Tuesday, 21 September 2010

Eric Daniels will leave Lloyds with millions and millions of pounds!

As you all know, Eric Daniels is retiring from Lloyds Banking Group. He is the chief executive, for those of you who don't know. [Why don't you know?] But do you know that he will be leaving with millions and millions of pounds? £13 million altogether. Not a lot of people know that. That's salary, shares, bonus, pension pot, you name it. The Telegraph did - here.

Well, good luck to him! There's no harm in leaving a bank with millions of pounds, is there? Unless you happen to be carrying a sawn-off shotgun and wearing one of your wife's stockings on your head - but that's another matter! Let's not get into that. O Master, the stocking? Although you wouldn't be leaving with millions, of course. Bank robbers are paid nowhere near as much as chief executives. Maybe that's something one of our fucked-up trade unions can look into. Unequal pay - it's a nightmare, ain't it? Something should be done about it.

But back to Mr Daniels. Do you know I haven't written about Eric Daniels before? I've never even mentioned him in passing. Why not?! He's the chief executive of a major bank, and he doesn't merit a mention?! This is an outrage!

O Master, maybe you should do a post on Mr Daniels now, before he gets all upset and starts writing letters to the Times or the Daily Star or the Daily Sport, telling everyone what an absolute bastard you are.

O my child, what do you think this is?

Oh, silly me!

Dear reader, this, here, is my post about Eric Daniels. Long overdue, but better late than never, eh?

Right, let's get down to business. What do we know about Eric Daniels? Well, I suppose I could tell you about his German dad and his Chinese mum - an interesting combination! I could tell you about his years in Panama, Argentina, and Chile, working for Citibank. But I'm not going to tell you about any of that. It doesn't interest me, not even the interesting combination of his parents. I lied about that. (My interest, I mean.) It's just not interesting. Well, maybe a little bit. It's a little bit interesting.

O Master, this isn't going well, is it?

The problem, my child, is that Eric has never really struck me as the mystical type. Can you imagine him with a head of fire [his head] in the astral desert of our love? I can't. And if I'm not able to speak of a banker in mystical terms, I would rather not speak of him/her at all.

What do you mean, him/her? This sounds interesting! Tell us about Eric's struggle with his sexuality.

Eric doesn't struggle with his sexuality! As far as I know. I was refering to bankers in general. If they ain't all mystical and shit, I don't wanna know.

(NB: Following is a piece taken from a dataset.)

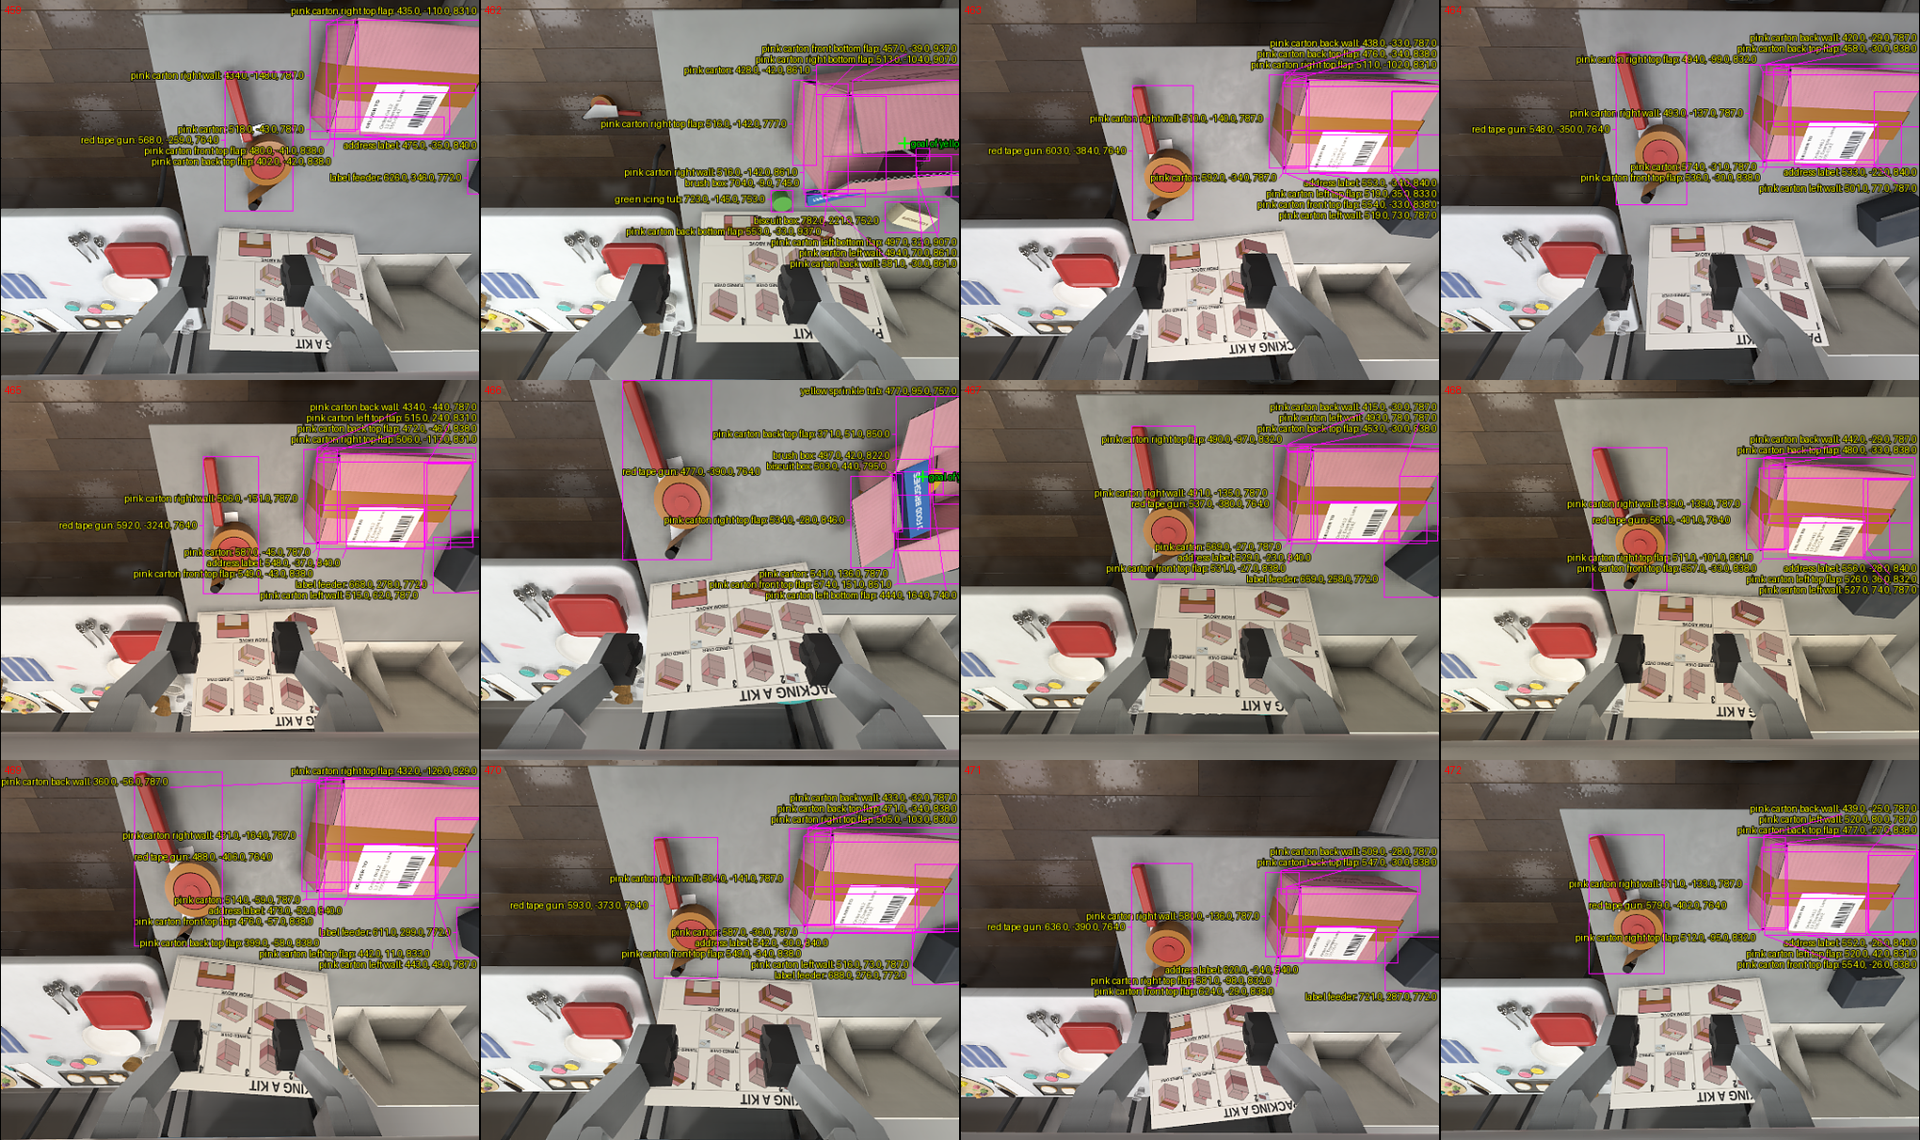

Fair enough. But I still maintain that there's nothing wrong with being a hermaphrodite. This is the twenty-first century, mate. We've got to be more sensitive and understanding when dealing with these issues.

Yes, my child, you are absolutely correct. My apologies to Mr Daniels and his family in this very trying time. I hope there's a happy ending to it. Doctors can perform miracles these days.